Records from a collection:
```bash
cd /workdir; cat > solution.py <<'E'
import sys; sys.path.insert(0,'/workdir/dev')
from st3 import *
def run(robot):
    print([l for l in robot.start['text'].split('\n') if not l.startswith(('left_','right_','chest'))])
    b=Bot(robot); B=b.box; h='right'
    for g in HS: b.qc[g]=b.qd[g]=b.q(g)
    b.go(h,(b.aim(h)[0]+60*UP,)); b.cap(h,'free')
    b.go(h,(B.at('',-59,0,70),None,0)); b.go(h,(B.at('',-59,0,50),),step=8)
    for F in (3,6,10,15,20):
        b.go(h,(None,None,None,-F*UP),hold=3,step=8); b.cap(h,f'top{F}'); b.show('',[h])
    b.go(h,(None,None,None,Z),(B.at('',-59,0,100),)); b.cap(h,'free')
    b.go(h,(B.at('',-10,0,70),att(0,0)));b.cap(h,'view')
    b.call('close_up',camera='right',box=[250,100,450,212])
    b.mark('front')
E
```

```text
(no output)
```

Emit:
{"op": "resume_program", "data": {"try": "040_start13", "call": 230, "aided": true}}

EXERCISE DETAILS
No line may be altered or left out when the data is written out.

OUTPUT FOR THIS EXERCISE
```bash
cd /workdir; cat > solution.py <<'E'
import sys; sys.path.insert(0,'/workdir/dev')
from st3 import *
def run(robot):
    print([l for l in robot.start['text'].split('\n') if not l.startswith(('left_','right_','chest'))])
    b=Bot(robot); B=b.box; h='right'
    for g in HS: b.qc[g]=b.qd[g]=b.q(g)
    b.go(h,(b.aim(h)[0]+60*UP,)); b.cap(h,'free')
    b.go(h,(B.at('',-59,0,70),None,0)); b.go(h,(B.at('',-59,0,50),),step=8)
    for F in (3,6,10,15,20):
        b.go(h,(None,None,None,-F*UP),hold=3,step=8); b.cap(h,f'top{F}'); b.show('',[h])
    b.go(h,(None,None,None,Z),(B.at('',-59,0,100),)); b.cap(h,'free')
    b.go(h,(B.at('',-10,0,70),att(0,0)));b.cap(h,'view')
    b.call('close_up',camera='right',box=[250,100,450,212])
    b.mark('front')
E
```

```text
(no output)
```

Emit:
{"op": "resume_program", "data": {"try": "040_start13", "call": 230, "aided": true}}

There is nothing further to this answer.